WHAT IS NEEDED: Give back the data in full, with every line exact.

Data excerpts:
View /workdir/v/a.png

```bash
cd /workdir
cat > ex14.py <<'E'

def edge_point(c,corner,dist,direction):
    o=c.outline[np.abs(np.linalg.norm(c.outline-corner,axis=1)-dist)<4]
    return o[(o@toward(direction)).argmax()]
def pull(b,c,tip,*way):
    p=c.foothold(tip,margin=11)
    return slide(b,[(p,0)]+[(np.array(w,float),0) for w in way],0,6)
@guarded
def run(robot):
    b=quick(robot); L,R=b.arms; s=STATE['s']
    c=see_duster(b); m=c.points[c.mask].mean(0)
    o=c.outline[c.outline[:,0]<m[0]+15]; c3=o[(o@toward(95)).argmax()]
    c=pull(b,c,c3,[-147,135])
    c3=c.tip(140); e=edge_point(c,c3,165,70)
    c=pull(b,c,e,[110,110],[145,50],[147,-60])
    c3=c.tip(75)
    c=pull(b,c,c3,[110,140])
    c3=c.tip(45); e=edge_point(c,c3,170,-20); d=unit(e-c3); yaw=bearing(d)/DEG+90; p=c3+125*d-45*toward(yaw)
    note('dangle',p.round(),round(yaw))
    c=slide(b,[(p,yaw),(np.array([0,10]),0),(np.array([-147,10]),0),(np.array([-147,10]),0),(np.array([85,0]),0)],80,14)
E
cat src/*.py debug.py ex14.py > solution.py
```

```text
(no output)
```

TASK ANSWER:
View /workdir/v/a.png

```bash
cd /workdir
cat > ex14.py <<'E'

def edge_point(c,corner,dist,direction):
    o=c.outline[np.abs(np.linalg.norm(c.outline-corner,axis=1)-dist)<4]
    return o[(o@toward(direction)).argmax()]
def pull(b,c,tip,*way):
    p=c.foothold(tip,margin=11)
    return slide(b,[(p,0)]+[(np.array(w,float),0) for w in way],0,6)
@guarded
def run(robot):
    b=quick(robot); L,R=b.arms; s=STATE['s']
    c=see_duster(b); m=c.points[c.mask].mean(0)
    o=c.outline[c.outline[:,0]<m[0]+15]; c3=o[(o@toward(95)).argmax()]
    c=pull(b,c,c3,[-147,135])
    c3=c.tip(140); e=edge_point(c,c3,165,70)
    c=pull(b,c,e,[110,110],[145,50],[147,-60])
    c3=c.tip(75)
    c=pull(b,c,c3,[110,140])
    c3=c.tip(45); e=edge_point(c,c3,170,-20); d=unit(e-c3); yaw=bearing(d)/DEG+90; p=c3+125*d-45*toward(yaw)
    note('dangle',p.round(),round(yaw))
    c=slide(b,[(p,yaw),(np.array([0,10]),0),(np.array([-147,10]),0),(np.array([-147,10]),0),(np.array([85,0]),0)],80,14)
E
cat src/*.py debug.py ex14.py > solution.py
```

```text
(no output)
```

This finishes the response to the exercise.